White House Press Secretary Kayleigh McEnany said in a statement that “many” members of Congress had requested the pardon for Hunter, who “dedicated much of his adult life to public service” and pled guilty to one count of misusing campaign funds in 2019.

A former Marine artillery officer who served in Iraq and Afghanistan, Hunter was the first post-9/11 combat veteran elected to Congress in 2008, where he made a name for himself as a military advocate, ‘vaping congressman‘, and recipient of an epic smack down by Army Gen. Ray Odierno.
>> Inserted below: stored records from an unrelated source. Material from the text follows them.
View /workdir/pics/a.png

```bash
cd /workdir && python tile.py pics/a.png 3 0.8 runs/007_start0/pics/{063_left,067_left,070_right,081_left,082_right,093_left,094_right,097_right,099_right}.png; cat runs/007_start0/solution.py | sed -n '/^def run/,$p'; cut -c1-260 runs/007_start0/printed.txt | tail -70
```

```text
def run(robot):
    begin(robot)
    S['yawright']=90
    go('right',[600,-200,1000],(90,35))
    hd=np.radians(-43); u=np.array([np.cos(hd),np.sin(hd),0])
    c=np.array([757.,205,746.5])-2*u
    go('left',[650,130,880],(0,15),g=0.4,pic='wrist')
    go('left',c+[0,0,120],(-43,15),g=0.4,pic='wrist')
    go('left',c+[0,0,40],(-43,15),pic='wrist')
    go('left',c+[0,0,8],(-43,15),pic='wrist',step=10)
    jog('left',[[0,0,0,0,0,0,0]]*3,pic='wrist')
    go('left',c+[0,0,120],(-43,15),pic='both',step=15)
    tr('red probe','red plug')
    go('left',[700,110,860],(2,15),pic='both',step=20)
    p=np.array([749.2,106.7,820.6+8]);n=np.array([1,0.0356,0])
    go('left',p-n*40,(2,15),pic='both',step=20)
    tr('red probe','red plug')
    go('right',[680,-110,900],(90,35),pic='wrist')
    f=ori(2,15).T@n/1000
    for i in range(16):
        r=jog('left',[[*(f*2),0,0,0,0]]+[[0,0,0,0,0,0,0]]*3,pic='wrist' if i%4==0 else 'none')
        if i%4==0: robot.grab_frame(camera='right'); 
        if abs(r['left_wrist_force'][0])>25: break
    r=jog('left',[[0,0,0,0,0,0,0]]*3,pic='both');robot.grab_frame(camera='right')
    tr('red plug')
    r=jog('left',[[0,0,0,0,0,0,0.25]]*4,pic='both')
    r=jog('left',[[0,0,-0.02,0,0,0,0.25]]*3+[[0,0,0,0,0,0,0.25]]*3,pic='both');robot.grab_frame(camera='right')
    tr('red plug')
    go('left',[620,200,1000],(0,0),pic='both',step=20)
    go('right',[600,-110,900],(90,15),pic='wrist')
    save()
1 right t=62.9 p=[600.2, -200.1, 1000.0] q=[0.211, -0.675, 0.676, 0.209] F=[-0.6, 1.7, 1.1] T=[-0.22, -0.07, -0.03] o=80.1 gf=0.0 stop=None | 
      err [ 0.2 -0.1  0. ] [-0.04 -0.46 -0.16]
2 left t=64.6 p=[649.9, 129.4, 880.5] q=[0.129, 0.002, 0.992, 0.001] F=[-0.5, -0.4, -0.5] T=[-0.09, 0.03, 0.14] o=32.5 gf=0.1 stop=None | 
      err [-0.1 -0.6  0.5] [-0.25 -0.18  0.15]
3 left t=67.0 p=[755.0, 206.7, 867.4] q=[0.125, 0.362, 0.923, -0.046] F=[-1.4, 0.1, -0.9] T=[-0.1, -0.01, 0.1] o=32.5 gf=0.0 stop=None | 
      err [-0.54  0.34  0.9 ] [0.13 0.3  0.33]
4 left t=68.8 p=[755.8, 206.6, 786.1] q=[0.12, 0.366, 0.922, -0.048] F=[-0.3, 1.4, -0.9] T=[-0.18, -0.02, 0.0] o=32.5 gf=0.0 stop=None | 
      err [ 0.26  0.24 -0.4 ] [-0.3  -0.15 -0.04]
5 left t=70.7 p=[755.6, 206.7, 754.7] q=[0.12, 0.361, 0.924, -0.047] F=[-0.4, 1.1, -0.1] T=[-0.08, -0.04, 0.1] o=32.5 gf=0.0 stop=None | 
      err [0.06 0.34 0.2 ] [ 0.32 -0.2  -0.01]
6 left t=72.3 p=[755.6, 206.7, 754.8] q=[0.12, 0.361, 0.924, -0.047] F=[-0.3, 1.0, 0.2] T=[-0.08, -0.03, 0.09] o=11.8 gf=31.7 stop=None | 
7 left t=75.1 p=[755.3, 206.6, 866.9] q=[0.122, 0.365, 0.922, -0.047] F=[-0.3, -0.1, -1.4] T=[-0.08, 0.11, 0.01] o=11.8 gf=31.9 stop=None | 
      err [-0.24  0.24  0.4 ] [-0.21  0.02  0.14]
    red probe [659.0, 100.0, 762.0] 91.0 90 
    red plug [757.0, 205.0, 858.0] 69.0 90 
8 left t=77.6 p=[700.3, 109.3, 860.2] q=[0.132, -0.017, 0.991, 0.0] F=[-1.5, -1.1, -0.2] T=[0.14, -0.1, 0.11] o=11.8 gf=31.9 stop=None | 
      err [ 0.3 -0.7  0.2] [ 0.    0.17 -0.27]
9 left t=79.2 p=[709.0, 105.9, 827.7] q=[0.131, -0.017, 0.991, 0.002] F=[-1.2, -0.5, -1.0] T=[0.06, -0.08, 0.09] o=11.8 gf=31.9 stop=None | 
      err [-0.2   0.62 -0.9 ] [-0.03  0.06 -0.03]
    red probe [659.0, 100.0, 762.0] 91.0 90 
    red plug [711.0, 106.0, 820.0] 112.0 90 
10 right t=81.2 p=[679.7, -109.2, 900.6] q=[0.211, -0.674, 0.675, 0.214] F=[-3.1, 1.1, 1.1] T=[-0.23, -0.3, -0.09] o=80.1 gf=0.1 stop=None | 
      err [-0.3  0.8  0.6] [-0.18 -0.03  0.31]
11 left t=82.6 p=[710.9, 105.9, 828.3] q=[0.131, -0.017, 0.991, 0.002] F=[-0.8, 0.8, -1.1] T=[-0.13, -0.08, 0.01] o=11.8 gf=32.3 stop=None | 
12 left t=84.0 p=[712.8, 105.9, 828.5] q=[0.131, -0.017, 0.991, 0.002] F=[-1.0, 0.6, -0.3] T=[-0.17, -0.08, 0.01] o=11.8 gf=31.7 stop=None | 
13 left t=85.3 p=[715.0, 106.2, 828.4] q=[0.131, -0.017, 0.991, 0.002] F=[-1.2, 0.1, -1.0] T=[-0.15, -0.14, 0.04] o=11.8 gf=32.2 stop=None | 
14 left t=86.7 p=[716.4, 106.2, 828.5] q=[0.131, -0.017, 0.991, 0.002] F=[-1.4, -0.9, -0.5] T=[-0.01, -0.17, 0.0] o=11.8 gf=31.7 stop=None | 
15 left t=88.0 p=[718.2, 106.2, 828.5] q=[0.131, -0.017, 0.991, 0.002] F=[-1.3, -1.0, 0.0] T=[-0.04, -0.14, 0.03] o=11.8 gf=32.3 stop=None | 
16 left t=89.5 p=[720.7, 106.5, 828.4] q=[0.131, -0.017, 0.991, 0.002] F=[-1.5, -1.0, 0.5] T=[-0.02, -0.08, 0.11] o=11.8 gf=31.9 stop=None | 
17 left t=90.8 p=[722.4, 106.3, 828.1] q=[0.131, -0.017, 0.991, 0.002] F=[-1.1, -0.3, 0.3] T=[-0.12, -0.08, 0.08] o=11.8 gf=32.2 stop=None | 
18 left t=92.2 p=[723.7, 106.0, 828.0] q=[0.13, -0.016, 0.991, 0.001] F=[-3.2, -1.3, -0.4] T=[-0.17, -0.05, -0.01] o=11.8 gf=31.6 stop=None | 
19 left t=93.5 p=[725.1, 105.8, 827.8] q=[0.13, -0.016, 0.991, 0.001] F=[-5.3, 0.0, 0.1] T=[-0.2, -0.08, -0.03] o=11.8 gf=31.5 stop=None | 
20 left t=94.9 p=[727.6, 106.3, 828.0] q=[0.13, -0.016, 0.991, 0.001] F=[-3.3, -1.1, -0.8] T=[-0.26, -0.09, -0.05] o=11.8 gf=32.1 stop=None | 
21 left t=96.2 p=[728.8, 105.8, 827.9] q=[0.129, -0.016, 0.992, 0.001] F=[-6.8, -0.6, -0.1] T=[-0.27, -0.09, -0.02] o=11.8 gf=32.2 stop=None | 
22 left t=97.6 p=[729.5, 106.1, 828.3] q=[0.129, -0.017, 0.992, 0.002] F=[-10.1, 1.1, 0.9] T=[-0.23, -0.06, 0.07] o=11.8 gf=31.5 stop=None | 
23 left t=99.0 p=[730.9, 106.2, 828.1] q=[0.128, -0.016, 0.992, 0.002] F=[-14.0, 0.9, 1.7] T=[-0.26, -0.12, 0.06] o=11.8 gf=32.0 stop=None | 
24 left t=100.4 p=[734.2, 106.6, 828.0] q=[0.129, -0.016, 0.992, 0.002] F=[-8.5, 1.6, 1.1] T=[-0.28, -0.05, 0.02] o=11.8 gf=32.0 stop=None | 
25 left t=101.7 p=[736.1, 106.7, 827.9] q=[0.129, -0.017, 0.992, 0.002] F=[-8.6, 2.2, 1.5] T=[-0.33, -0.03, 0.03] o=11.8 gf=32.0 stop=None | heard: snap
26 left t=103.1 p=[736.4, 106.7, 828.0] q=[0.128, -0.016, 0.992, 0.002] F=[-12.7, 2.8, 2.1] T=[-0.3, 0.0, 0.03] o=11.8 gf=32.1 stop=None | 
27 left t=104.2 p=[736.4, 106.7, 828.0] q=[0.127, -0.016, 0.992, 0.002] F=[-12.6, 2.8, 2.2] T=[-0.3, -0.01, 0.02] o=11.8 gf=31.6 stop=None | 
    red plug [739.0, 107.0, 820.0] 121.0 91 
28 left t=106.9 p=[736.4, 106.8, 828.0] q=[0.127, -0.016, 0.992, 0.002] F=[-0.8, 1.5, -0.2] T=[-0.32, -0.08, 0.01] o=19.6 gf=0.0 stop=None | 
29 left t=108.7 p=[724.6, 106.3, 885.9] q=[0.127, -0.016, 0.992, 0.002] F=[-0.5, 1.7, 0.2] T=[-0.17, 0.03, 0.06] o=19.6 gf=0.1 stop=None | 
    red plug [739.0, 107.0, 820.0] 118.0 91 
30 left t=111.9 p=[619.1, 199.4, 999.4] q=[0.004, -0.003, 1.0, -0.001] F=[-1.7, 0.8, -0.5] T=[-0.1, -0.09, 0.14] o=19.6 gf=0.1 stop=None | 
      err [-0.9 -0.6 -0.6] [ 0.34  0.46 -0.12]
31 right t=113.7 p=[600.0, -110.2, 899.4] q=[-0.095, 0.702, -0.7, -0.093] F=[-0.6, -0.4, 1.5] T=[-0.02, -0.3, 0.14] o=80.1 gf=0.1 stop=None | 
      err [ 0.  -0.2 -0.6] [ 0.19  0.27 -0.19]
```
In 2018, Hunter and his wife Margaret, then his campaign manager, were indicted by a federal grand jury on charges they used more than $250,000 in campaign funds on personal expenses including family vacations to Italy and Hawaii, groceries, expensive meals, and perhaps most notably, flying the family’s pet rabbit, Eggburt, across the country (the flying rabbit cost $500, in case you’re wondering).

Other examples of Hunter’s impropriety revealed in court documents included campaign spending on extramarital affairs and a personal trip to Italy using $14,000 in campaign funds that Hunter tried to finagle into a work-related matter:

Marine Corps photo

“I take full responsibility,” Hunter said at his March sentencing. He resigned from Congress in January.

As my colleague Jared Keller observed, Hunter carried out the grift since early on his congressional career in 2009 and either “falsely stated the expenses were ‘campaign-related,'” or straight-up lied to the campaign treasurer, according to the indictment, which revealed, for instance, the time when Hunter wanted to buy “Hawaii shorts” but was low on cash so Margaret told him in a text message to try a golf pro shop so it could be claimed as the purchase of golf balls “for the wounded warriors.”

Needless to say, the wounded warriors never got the golf balls.

Hunter was among more than two dozen people to receive a full pardon on Tuesday, which included former campaign aide George Papadopoulos and four Blackwater guards convicted of killing 17 innocent Iraqi men, women, and children at a crowded intersection in Baghdad in 2007.